About this Research Topic
Genotype-phenotype models (GPM) of crops, which describe a selection of physiological processes in connection with (quantitative) genetic information, are useful to get a better insight into cropping systems. In order to create a GPM several steps are necessary: first of all come up with a clear definition of the elements (objects, rules, and methods) describing the built-up of the phenotype in terms of its constituent organs. Next, the primary processes, and processes which will show genetic variation or that are involved in yield formation, need to be characterized. Finally, the genotype in a GPM could be simply represented as an array of numbers, where each number indicates a gene which is directly influencing the value of a model parameter or the execution of a rule. The effect of several genes could be integrated first in a regulatory network, thereby creating a more complex output. The genotype itself could be further arranged into “virtual chromosomes”, thereby allowing the simulation of sexual reproduction processes (selection, recombination, mutation …).
The potential uses and applications of GPMs are numerous, in particular for plant breeding, which is a slow process, and in which genotype-phenotype models can help to test the performance of new genotypes under a given environment or of a given cultivar under different climate conditions (climate change): GPMs could be used to simulate the genetic characteristics of plants, e.g. in breeding programs for the design of new varieties. A GPM could be an intuitive and flexible tool to improve our perception of complex crop phenotypes, and its application in plant breeding could massively accelerate all aspects of breeding.

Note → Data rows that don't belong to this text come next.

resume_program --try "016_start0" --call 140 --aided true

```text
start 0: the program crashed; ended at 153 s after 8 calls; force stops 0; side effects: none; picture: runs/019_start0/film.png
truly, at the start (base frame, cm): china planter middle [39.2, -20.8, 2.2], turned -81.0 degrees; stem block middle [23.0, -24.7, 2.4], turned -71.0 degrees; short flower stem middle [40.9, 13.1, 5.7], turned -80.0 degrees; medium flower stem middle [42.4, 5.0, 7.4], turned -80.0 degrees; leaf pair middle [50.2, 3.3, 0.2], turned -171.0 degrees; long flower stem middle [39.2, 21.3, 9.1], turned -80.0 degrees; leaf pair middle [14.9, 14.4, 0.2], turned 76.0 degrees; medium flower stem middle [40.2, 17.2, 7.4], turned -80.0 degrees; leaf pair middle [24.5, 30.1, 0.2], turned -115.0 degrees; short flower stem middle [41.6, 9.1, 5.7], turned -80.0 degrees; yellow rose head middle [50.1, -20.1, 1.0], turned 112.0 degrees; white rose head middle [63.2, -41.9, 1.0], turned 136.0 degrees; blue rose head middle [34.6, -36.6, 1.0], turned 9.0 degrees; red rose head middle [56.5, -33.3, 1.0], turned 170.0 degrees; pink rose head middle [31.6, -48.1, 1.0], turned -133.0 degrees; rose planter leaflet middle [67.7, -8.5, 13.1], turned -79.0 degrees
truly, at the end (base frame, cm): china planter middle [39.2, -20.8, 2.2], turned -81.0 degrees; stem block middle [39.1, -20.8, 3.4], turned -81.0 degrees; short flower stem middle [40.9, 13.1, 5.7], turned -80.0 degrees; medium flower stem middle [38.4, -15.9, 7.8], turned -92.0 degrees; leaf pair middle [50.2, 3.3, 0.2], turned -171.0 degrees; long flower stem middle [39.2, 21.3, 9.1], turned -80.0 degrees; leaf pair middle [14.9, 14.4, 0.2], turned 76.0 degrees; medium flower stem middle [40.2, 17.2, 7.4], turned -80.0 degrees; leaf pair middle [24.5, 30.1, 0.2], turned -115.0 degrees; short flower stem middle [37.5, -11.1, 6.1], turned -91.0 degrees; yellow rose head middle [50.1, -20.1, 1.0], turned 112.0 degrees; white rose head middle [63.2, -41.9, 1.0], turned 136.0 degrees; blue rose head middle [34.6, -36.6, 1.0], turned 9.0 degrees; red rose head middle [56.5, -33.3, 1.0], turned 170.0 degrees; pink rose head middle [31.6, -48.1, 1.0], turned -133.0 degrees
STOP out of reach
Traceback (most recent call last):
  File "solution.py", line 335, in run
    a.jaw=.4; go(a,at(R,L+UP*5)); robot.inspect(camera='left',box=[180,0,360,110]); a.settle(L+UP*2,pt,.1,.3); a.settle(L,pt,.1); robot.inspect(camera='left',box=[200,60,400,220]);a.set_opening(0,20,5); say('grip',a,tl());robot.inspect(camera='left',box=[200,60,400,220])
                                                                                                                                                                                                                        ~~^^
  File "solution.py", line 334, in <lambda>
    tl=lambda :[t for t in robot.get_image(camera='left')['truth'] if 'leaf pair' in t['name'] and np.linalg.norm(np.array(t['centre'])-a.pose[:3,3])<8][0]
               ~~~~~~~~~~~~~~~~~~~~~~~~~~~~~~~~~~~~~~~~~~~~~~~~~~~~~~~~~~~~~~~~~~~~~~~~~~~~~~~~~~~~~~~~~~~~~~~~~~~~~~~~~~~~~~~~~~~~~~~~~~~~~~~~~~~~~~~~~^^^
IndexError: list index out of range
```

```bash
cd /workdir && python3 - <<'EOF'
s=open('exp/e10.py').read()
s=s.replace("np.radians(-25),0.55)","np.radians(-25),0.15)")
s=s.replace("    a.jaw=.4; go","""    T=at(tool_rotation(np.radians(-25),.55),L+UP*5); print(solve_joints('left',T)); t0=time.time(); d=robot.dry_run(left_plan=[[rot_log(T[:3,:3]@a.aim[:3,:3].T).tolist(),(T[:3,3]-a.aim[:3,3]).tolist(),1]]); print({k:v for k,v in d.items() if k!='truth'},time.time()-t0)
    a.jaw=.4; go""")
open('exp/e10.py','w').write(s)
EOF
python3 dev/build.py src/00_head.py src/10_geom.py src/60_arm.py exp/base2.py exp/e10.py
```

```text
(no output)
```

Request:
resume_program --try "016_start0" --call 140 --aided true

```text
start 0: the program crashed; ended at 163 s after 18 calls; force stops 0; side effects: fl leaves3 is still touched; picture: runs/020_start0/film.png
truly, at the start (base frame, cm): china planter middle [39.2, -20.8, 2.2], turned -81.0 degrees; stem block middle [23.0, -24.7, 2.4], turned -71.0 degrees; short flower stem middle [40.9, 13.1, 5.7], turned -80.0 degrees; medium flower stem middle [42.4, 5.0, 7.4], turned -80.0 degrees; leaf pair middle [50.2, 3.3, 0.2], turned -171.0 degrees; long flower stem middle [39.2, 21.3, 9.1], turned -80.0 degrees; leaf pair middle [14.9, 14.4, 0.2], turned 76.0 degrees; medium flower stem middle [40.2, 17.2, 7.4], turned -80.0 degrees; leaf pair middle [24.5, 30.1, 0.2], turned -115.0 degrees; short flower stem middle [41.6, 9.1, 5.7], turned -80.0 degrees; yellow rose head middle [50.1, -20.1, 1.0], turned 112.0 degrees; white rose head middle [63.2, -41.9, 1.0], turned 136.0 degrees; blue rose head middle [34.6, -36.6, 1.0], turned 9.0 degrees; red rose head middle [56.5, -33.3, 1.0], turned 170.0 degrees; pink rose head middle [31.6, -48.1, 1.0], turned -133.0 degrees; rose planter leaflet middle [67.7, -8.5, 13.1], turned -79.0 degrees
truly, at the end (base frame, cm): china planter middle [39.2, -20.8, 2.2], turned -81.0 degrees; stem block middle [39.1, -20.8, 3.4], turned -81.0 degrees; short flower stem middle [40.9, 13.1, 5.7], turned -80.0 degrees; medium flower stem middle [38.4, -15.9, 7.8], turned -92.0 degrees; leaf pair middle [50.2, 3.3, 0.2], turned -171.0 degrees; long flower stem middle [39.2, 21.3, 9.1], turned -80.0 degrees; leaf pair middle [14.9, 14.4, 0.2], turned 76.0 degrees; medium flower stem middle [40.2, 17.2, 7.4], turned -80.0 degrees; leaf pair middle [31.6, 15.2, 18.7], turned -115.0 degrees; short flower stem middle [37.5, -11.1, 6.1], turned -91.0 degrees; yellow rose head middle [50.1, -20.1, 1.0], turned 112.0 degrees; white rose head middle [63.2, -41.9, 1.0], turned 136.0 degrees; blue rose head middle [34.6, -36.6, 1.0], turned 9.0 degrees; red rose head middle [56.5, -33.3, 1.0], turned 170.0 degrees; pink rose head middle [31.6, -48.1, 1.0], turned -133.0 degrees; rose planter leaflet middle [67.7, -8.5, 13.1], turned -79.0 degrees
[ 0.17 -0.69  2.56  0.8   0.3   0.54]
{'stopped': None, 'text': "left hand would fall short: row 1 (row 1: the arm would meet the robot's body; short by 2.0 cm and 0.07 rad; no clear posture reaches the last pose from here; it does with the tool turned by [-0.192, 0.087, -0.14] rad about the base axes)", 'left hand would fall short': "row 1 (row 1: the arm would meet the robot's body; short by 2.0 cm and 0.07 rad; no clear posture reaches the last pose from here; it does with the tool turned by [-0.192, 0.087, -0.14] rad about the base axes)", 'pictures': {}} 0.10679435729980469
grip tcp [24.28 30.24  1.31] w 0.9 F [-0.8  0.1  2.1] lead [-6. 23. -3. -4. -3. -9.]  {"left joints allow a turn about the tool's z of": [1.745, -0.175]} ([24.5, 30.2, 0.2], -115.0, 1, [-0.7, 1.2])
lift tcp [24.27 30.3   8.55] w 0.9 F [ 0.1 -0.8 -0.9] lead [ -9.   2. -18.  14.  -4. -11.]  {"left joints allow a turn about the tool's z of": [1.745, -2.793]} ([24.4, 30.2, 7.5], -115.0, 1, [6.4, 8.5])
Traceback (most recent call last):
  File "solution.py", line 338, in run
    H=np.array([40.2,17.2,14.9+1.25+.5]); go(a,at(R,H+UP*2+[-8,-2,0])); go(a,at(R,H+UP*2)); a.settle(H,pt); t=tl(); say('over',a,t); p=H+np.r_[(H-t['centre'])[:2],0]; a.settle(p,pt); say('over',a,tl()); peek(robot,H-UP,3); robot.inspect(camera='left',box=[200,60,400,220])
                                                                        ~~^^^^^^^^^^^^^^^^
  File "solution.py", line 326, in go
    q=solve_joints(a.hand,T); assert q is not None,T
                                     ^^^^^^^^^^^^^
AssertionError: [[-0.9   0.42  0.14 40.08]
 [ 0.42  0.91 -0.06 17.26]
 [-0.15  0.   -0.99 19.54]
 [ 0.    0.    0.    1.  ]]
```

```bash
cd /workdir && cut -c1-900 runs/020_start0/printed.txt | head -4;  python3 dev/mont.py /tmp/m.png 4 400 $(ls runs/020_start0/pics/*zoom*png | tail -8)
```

This Research Topic is aiming at showing the latest developments in genotype phenotype modelling of plants, with special emphasis on crop plants, in the context of recently emerging methodologies that have led to a much improved availability of data, such as High-Throughput Phenotyping, improved genomics tools, and functional-structural plant modelling. Contributions will cover all aspects of GPM, from the cellular to the whole plant and population level, e.g. metabolic network models regulated by genetic information, ecophysiological functional-structural plant models (FSPM), in which certain processes are regulated by quantitative trait locus information, or population models enabling interactive simulation of genetic processes (recombination, crossing-over..), with the aim to create ideotyping tools.
Original research papers are welcome, but also topical reviews, as well as opinion papers, and papers on perspectives and on novel methods of genotype-phenotype modeling.
Important Note: All contributions to this Research Topic must be within the scope of the section and journal to which they are submitted, as defined in their mission statements. Frontiers reserves the right to guide an out-of-scope manuscript to a more suitable section or journal at any stage of peer review.